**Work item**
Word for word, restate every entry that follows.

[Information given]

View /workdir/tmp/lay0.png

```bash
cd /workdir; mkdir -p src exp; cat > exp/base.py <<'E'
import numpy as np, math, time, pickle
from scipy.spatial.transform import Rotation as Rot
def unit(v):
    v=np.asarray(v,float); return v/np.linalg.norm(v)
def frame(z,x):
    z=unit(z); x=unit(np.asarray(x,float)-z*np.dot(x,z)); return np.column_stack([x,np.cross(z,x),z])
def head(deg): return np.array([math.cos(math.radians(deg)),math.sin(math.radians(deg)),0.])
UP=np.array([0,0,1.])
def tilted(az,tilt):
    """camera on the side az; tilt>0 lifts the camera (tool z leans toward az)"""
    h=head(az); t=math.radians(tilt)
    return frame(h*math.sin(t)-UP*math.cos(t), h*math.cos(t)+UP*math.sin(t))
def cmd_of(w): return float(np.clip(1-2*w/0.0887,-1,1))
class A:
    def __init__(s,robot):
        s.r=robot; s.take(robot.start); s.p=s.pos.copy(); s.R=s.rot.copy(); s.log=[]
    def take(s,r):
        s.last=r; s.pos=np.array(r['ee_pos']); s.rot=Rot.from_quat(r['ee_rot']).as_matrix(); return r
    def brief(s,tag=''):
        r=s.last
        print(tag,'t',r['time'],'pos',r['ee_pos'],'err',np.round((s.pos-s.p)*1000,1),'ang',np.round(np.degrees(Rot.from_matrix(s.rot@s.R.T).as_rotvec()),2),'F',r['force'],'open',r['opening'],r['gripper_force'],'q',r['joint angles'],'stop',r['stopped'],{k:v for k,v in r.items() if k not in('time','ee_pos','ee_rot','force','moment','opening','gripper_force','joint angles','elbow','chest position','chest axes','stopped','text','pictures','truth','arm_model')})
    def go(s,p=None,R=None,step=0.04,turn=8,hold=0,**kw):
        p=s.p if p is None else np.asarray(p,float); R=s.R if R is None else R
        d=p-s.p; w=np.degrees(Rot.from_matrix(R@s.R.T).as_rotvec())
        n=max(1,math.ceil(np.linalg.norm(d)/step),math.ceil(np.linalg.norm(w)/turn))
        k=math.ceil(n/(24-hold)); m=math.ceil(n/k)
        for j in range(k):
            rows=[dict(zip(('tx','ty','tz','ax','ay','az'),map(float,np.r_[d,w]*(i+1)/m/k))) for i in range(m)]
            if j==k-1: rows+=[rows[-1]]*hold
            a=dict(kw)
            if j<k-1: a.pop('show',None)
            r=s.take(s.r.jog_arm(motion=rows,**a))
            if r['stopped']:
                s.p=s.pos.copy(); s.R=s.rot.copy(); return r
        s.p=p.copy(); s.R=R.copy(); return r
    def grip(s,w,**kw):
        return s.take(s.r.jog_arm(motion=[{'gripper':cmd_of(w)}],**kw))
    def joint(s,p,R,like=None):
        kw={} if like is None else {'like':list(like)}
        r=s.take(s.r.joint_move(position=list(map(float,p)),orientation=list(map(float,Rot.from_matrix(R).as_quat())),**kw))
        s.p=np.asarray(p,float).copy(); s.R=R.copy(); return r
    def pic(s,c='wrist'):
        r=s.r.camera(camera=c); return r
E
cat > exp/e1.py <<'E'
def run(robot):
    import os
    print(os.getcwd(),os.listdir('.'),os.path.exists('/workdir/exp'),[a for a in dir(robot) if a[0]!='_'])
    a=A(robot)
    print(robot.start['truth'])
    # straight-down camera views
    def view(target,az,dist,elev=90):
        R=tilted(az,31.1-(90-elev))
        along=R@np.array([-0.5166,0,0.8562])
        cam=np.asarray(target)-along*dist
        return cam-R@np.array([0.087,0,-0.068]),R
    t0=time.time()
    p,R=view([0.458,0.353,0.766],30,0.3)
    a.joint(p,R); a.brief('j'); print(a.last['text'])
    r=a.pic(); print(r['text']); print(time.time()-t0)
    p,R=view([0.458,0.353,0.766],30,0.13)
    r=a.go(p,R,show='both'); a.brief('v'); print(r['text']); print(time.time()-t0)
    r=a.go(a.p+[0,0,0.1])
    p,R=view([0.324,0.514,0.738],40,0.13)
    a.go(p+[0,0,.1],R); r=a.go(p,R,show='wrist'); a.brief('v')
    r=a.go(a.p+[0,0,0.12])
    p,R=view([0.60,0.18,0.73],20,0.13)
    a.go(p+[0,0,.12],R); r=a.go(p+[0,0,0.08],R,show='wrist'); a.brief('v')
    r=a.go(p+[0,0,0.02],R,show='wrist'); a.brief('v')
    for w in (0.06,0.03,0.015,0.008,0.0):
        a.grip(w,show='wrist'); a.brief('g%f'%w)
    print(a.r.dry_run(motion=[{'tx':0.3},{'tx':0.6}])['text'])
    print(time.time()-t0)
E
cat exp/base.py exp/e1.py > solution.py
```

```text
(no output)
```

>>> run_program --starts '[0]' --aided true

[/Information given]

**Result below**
View /workdir/tmp/lay0.png

```bash
cd /workdir; mkdir -p src exp; cat > exp/base.py <<'E'
import numpy as np, math, time, pickle
from scipy.spatial.transform import Rotation as Rot
def unit(v):
    v=np.asarray(v,float); return v/np.linalg.norm(v)
def frame(z,x):
    z=unit(z); x=unit(np.asarray(x,float)-z*np.dot(x,z)); return np.column_stack([x,np.cross(z,x),z])
def head(deg): return np.array([math.cos(math.radians(deg)),math.sin(math.radians(deg)),0.])
UP=np.array([0,0,1.])
def tilted(az,tilt):
    """camera on the side az; tilt>0 lifts the camera (tool z leans toward az)"""
    h=head(az); t=math.radians(tilt)
    return frame(h*math.sin(t)-UP*math.cos(t), h*math.cos(t)+UP*math.sin(t))
def cmd_of(w): return float(np.clip(1-2*w/0.0887,-1,1))
class A:
    def __init__(s,robot):
        s.r=robot; s.take(robot.start); s.p=s.pos.copy(); s.R=s.rot.copy(); s.log=[]
    def take(s,r):
        s.last=r; s.pos=np.array(r['ee_pos']); s.rot=Rot.from_quat(r['ee_rot']).as_matrix(); return r
    def brief(s,tag=''):
        r=s.last
        print(tag,'t',r['time'],'pos',r['ee_pos'],'err',np.round((s.pos-s.p)*1000,1),'ang',np.round(np.degrees(Rot.from_matrix(s.rot@s.R.T).as_rotvec()),2),'F',r['force'],'open',r['opening'],r['gripper_force'],'q',r['joint angles'],'stop',r['stopped'],{k:v for k,v in r.items() if k not in('time','ee_pos','ee_rot','force','moment','opening','gripper_force','joint angles','elbow','chest position','chest axes','stopped','text','pictures','truth','arm_model')})
    def go(s,p=None,R=None,step=0.04,turn=8,hold=0,**kw):
        p=s.p if p is None else np.asarray(p,float); R=s.R if R is None else R
        d=p-s.p; w=np.degrees(Rot.from_matrix(R@s.R.T).as_rotvec())
        n=max(1,math.ceil(np.linalg.norm(d)/step),math.ceil(np.linalg.norm(w)/turn))
        k=math.ceil(n/(24-hold)); m=math.ceil(n/k)
        for j in range(k):
            rows=[dict(zip(('tx','ty','tz','ax','ay','az'),map(float,np.r_[d,w]*(i+1)/m/k))) for i in range(m)]
            if j==k-1: rows+=[rows[-1]]*hold
            a=dict(kw)
            if j<k-1: a.pop('show',None)
            r=s.take(s.r.jog_arm(motion=rows,**a))
            if r['stopped']:
                s.p=s.pos.copy(); s.R=s.rot.copy(); return r
        s.p=p.copy(); s.R=R.copy(); return r
    def grip(s,w,**kw):
        return s.take(s.r.jog_arm(motion=[{'gripper':cmd_of(w)}],**kw))
    def joint(s,p,R,like=None):
        kw={} if like is None else {'like':list(like)}
        r=s.take(s.r.joint_move(position=list(map(float,p)),orientation=list(map(float,Rot.from_matrix(R).as_quat())),**kw))
        s.p=np.asarray(p,float).copy(); s.R=R.copy(); return r
    def pic(s,c='wrist'):
        r=s.r.camera(camera=c); return r
E
cat > exp/e1.py <<'E'
def run(robot):
    import os
    print(os.getcwd(),os.listdir('.'),os.path.exists('/workdir/exp'),[a for a in dir(robot) if a[0]!='_'])
    a=A(robot)
    print(robot.start['truth'])
    # straight-down camera views
    def view(target,az,dist,elev=90):
        R=tilted(az,31.1-(90-elev))
        along=R@np.array([-0.5166,0,0.8562])
        cam=np.asarray(target)-along*dist
        return cam-R@np.array([0.087,0,-0.068]),R
    t0=time.time()
    p,R=view([0.458,0.353,0.766],30,0.3)
    a.joint(p,R); a.brief('j'); print(a.last['text'])
    r=a.pic(); print(r['text']); print(time.time()-t0)
    p,R=view([0.458,0.353,0.766],30,0.13)
    r=a.go(p,R,show='both'); a.brief('v'); print(r['text']); print(time.time()-t0)
    r=a.go(a.p+[0,0,0.1])
    p,R=view([0.324,0.514,0.738],40,0.13)
    a.go(p+[0,0,.1],R); r=a.go(p,R,show='wrist'); a.brief('v')
    r=a.go(a.p+[0,0,0.12])
    p,R=view([0.60,0.18,0.73],20,0.13)
    a.go(p+[0,0,.12],R); r=a.go(p+[0,0,0.08],R,show='wrist'); a.brief('v')
    r=a.go(p+[0,0,0.02],R,show='wrist'); a.brief('v')
    for w in (0.06,0.03,0.015,0.008,0.0):
        a.grip(w,show='wrist'); a.brief('g%f'%w)
    print(a.r.dry_run(motion=[{'tx':0.3},{'tx':0.6}])['text'])
    print(time.time()-t0)
E
cat exp/base.py exp/e1.py > solution.py
```

```text
(no output)
```

>>> run_program --starts '[0]' --aided true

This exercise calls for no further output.